There is tremendous buzz about artificial intelligence (AI) and its power to transform business. Sales is no exception. AI is associated mostly with online selling at companies such as Amazon and Netflix. Lately articles have reported sky-high ROI from AI designed to boost field and inside sales force performance. From all the success stories, one might conclude that most sales forces are well on their way to realizing value from AI, and that the going is easy.
The truth is that only a small number of sales forces are using AI successfully. Some sales forces are stuck in multi-year efforts to build systems that have yet to see the light of day. And most have yet to take even the first step.
Consider one key application of AI in sales: increasing salespeople’s productivity in finding, acquiring and monetizing customers. (There are many other applications, but we will focus on this one.) AI promises to help salespeople generate and focus on higher-quality leads, gain insight into customer needs and preferences, coordinate selling with other channels (such as online and partner organizations), find opportunities to cross-sell and upsell, prevent customer defections and more. The reported results are impressive: higher sales, lower costs, big productivity gains, and a better sales environment.

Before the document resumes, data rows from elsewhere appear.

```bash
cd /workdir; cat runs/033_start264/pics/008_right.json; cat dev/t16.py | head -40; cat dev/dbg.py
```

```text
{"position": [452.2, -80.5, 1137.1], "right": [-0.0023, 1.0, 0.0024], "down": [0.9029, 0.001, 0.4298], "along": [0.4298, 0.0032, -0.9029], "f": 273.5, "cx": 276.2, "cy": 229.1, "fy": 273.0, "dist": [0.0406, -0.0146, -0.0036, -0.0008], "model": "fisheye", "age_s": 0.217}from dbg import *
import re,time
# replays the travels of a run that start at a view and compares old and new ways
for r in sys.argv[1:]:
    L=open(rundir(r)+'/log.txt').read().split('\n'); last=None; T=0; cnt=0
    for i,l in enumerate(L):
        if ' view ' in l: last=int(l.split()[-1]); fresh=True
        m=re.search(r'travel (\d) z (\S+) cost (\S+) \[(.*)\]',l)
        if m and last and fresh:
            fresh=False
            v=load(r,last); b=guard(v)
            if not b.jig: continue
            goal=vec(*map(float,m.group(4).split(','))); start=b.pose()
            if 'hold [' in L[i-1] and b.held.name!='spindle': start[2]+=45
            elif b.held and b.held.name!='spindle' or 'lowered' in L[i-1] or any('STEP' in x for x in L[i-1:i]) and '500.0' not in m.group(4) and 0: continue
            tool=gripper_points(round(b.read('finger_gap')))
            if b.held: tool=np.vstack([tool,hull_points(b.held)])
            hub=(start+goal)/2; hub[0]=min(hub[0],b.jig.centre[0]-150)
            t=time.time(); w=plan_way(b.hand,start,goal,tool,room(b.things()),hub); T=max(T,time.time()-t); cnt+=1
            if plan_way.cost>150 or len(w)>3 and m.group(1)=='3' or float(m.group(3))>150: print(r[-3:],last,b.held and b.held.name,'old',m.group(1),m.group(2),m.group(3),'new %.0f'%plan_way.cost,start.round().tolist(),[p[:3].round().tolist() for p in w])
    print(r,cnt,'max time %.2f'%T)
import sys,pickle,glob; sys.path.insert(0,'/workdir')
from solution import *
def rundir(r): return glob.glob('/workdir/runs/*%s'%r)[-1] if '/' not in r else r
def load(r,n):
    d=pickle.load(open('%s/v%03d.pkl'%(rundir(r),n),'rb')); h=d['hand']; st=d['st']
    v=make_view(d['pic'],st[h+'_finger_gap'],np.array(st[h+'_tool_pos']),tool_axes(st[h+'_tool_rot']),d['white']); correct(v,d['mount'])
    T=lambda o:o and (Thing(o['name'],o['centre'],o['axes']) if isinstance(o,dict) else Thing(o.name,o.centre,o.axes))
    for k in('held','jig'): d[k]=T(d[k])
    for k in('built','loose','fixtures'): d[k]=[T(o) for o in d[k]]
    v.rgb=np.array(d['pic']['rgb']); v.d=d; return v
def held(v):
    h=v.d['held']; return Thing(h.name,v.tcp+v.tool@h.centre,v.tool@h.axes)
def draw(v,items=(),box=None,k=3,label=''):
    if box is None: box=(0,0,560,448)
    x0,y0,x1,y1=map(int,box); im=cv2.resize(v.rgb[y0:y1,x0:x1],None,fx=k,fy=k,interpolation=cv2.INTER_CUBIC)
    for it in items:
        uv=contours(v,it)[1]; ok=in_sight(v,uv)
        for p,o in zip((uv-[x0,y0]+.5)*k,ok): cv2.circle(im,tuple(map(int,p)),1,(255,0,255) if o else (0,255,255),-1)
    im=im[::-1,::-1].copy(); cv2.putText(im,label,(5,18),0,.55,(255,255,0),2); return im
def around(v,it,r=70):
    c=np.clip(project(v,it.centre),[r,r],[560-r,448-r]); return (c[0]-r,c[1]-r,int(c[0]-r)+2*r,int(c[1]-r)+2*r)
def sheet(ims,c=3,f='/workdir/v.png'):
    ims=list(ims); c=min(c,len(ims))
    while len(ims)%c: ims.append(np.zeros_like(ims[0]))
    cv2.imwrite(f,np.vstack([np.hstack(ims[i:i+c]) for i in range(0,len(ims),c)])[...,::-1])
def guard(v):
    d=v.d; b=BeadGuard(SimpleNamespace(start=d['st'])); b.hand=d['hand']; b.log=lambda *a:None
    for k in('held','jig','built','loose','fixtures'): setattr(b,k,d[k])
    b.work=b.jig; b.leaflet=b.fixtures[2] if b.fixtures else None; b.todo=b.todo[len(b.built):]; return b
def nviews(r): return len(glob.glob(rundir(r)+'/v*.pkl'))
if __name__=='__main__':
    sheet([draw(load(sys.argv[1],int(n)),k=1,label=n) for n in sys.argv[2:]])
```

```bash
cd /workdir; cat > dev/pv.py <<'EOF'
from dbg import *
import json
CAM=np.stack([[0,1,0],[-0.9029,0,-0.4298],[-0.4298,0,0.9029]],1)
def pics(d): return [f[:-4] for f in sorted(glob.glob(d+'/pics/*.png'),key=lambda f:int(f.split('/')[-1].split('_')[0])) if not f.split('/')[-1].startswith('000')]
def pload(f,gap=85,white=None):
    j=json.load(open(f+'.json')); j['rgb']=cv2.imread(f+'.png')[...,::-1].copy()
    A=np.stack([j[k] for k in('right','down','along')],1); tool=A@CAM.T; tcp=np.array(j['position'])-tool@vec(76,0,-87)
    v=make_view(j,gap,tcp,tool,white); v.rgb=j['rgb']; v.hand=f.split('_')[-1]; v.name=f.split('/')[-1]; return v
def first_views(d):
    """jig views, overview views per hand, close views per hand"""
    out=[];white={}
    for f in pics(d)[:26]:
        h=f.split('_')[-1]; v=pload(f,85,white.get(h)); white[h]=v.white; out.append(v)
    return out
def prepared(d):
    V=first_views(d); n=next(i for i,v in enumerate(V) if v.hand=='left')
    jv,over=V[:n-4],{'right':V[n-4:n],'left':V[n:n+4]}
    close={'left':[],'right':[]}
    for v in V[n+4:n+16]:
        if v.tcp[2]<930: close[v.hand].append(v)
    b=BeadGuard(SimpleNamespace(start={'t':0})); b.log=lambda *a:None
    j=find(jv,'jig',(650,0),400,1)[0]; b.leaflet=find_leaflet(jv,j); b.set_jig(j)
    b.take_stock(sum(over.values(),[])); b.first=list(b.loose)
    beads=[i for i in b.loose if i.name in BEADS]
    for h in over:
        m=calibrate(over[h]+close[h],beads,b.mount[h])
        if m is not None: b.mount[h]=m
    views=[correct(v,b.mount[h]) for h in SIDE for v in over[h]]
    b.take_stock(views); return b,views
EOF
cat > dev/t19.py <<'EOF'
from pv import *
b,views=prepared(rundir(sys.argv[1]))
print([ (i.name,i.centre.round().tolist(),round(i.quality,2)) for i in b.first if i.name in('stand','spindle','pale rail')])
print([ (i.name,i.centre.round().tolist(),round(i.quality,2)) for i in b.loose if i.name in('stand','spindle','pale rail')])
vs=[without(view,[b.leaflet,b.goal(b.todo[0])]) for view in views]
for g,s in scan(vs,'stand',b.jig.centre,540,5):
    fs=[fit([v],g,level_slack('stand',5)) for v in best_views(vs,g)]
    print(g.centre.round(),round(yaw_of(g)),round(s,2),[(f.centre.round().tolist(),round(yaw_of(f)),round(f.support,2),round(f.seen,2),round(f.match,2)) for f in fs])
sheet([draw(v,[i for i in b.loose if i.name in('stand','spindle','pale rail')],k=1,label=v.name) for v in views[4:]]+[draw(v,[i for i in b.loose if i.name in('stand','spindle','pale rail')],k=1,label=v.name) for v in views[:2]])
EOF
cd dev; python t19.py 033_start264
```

The potential of AI to transform selling is huge. And the benefits are real. But the success stories you read about rarely offer enough insight about the challenges companies must overcome to realize the benefits. Consider four major challenges and some surprisingly simple but often missed solutions.
Bringing AI models to life requires new roles with specific skill sets. Team members from sales are critical for giving voice to the sales force, product and customer needs. The team needs big data experts, data scientists, machine learning engineers and more. To stitch all this together, the team also needs a boundary spanner—a person who understands both and sales and technology.
Such cross-functional AI teams are generally most effective when they come out of grassroots efforts, not from top-down directives. For example, when a technology company developed an AI system for one of its sales teams, the project champion came from within sales. The individual worked to cultivate a common belief and purpose for AI-enabled selling, bringing together more than 50 people across five business units.
AI systems work with vast amounts of data. Some of the data are structured (e.g., demographics, purchase history) and some are unstructured (e.g., words from emails or audio recordings). Assembling the data for a one-time use is difficult enough. Creating the processes needed to continually refresh the data can be daunting, time-consuming and expensive.
Fortunately, AI can work with incomplete or imperfect data, provided the data are free of systematic bias. In fact, AI can improve the quality of the data, for example, by predicting missing values or identifying possible errors. Do not let perfect be the enemy of good.
A casino wanted to use AI to optimize customer outreach. It had separate databases for tracking its high-value customers’ wagers, hotel spending, food and beverage spending, and entertainment spending. An estimate projected it would require six months of effort to integrate all these data, and even then, the data would be only 95% complete. So the casino chose to focus on a subset of data. In a couple of weeks, the casino had a 55% complete integrated database that it could update every month. By starting with partial data, the casino gained many insights quickly.
It’s intuitive that a complex AI implementation should involve agile, phased, and iterative design and testing, with ongoing feedback from the sales force. Yet repeatedly, we see organizations attempting to build comprehensive systems that are not sufficiently vetted by the salespeople and customers who can benefit. The error is often deadly. The resulting system is viewed as burdensome by a skeptical sales organization looking to see demonstrable value before investing to change the way it sells. Implementing AI should involve a series of sprints, not a marathon.
A biotech company attributed its success with AI to its decision to start small. The company’s broader vision called for an application that would suggest sales actions, content and messages for reaching customers across multiple sales channels. The launch began with a single sales channel. The rollout built on a progression of early successes to prove the approach was valuable before expanding the program more broadly.
Understanding and acceptance of any new sales tool or technology varies across salespeople. Many salespeople are naturally skeptical about the bold promise of AI.
Several strategies encourage adoption of AI tools by salespeople. To start, make sure the tools align with how salespeople execute their daily work, then deliver insights in the natural workflow. Provide explanations for AI-driven recommendations. For example, “This account is likely to buy this product because other accounts with similar purchase patterns eventually bought it.” Encourage salespeople to provide feedback about recommendations. For example, “Was the recommendation useful? If not, why not? Had you already addressed the issue? Or was it not a good idea?” Such feedback helps improve the AI system, but more importantly, makes salespeople partners in building the tools.
AI can have a significant impact on sales; the potential benefits you read about are possible. But don’t underestimate the time and effort required. By keeping things simple to start, remaining agile as you implement, and engaging the right team, you will see results.